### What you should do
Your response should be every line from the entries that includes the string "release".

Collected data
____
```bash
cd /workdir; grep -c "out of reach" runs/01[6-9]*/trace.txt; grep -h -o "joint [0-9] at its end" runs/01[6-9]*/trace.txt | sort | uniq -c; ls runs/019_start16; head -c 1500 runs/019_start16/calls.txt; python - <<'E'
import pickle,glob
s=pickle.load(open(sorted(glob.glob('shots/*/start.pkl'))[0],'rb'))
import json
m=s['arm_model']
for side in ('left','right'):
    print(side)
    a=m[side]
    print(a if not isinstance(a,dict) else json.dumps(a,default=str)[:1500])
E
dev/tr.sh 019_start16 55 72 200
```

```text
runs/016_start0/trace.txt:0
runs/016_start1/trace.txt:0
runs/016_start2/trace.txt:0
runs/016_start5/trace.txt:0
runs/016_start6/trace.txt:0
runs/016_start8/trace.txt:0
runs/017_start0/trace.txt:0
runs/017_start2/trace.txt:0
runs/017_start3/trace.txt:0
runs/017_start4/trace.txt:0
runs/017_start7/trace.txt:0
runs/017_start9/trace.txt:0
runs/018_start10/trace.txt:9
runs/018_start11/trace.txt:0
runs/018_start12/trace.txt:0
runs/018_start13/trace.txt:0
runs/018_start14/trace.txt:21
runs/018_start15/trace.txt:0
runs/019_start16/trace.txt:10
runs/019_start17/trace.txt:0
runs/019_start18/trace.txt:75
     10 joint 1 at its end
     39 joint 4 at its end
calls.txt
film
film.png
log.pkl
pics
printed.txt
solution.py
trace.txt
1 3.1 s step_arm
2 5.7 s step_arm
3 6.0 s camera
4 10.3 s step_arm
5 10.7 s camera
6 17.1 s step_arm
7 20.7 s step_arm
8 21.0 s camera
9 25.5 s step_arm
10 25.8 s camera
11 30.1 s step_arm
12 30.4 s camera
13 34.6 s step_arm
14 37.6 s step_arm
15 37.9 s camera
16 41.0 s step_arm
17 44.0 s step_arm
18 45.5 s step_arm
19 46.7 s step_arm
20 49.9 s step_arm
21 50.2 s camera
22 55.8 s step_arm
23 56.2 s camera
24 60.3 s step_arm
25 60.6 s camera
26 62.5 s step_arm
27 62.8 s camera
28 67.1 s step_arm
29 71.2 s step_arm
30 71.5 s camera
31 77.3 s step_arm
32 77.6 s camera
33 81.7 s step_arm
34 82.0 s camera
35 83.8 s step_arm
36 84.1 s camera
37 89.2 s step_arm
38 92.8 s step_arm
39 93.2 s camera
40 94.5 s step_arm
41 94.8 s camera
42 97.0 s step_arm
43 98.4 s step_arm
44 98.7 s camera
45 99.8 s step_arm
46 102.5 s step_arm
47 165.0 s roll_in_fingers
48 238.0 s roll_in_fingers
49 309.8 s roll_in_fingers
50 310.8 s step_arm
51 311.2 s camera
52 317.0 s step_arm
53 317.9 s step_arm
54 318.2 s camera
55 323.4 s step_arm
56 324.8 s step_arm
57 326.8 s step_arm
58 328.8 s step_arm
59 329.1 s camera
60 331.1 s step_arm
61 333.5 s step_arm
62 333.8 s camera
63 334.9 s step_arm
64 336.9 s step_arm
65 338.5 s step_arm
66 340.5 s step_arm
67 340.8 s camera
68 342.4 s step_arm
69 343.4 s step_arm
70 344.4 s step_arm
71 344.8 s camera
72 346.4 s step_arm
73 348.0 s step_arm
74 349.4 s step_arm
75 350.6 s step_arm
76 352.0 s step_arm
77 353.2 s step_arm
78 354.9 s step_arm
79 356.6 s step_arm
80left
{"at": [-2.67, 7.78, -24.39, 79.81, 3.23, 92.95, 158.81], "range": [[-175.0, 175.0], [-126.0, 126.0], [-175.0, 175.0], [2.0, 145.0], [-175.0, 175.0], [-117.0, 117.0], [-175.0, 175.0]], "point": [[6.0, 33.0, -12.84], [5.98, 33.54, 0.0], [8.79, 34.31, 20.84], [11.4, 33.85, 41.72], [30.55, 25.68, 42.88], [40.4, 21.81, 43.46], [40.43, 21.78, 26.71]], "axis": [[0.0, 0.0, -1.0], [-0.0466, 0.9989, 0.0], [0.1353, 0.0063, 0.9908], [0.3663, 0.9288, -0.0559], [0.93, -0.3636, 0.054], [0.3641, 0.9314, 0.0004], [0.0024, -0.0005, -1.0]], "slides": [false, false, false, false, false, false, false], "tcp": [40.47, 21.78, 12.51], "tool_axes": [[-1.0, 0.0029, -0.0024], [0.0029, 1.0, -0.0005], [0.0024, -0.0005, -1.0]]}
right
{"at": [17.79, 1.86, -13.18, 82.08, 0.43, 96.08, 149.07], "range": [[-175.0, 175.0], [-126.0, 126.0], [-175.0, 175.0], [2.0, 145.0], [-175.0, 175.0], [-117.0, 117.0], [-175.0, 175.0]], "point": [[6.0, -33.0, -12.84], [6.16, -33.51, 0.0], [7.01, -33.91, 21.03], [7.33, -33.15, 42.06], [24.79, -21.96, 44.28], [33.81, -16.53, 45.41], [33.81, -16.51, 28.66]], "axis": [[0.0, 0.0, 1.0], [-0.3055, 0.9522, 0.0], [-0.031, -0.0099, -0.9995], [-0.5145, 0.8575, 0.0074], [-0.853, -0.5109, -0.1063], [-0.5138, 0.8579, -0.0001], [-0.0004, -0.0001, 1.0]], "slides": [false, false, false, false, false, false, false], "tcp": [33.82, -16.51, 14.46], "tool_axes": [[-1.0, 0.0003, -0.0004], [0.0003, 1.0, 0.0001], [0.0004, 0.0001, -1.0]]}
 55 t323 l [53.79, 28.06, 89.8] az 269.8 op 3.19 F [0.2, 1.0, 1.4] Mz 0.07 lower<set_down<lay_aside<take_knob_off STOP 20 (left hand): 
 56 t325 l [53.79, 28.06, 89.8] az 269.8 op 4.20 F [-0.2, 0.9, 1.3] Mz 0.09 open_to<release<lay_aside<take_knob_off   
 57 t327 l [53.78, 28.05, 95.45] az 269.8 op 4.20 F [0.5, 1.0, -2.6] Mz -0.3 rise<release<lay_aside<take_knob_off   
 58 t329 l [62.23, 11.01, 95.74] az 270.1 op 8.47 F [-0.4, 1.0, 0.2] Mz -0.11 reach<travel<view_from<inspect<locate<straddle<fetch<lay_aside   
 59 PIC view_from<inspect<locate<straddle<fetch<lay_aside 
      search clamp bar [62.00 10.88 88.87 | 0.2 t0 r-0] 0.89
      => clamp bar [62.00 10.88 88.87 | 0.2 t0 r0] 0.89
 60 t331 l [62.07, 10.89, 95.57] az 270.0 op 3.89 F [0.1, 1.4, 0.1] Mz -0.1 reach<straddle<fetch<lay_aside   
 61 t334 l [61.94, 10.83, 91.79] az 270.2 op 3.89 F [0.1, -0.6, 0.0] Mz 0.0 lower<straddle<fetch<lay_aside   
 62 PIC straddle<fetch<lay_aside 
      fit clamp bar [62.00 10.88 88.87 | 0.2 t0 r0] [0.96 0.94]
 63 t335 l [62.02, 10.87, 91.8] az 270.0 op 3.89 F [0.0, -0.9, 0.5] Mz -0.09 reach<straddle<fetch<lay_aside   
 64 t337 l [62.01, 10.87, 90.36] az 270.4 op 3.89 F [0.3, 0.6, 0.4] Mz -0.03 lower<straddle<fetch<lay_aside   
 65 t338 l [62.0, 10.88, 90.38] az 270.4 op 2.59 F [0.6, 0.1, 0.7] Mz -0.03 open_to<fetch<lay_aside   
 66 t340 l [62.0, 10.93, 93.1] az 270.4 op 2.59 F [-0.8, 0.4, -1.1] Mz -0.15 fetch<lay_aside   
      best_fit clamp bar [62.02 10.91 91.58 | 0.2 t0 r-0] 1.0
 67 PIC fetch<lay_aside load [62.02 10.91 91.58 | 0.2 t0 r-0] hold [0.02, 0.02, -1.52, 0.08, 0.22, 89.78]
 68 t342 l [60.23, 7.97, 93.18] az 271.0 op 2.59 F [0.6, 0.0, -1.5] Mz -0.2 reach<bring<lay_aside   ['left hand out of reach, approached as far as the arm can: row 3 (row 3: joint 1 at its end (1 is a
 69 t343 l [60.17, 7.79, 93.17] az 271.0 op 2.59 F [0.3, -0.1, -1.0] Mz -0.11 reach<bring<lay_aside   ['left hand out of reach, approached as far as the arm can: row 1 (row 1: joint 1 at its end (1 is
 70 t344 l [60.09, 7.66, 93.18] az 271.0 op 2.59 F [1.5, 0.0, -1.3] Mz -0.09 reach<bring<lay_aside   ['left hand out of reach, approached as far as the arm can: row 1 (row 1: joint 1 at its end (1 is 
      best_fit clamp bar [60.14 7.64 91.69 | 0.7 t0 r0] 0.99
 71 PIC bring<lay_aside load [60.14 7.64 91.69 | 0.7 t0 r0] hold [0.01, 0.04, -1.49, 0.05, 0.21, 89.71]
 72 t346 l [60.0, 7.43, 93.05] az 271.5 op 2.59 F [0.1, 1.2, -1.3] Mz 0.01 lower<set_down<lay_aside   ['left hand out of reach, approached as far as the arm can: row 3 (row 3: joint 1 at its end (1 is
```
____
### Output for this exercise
 56 t325 l [53.79, 28.06, 89.8] az 269.8 op 4.20 F [-0.2, 0.9, 1.3] Mz 0.09 open_to<release<lay_aside<take_knob_off   
 57 t327 l [53.78, 28.05, 95.45] az 269.8 op 4.20 F [0.5, 1.0, -2.6] Mz -0.3 rise<release<lay_aside<take_knob_off   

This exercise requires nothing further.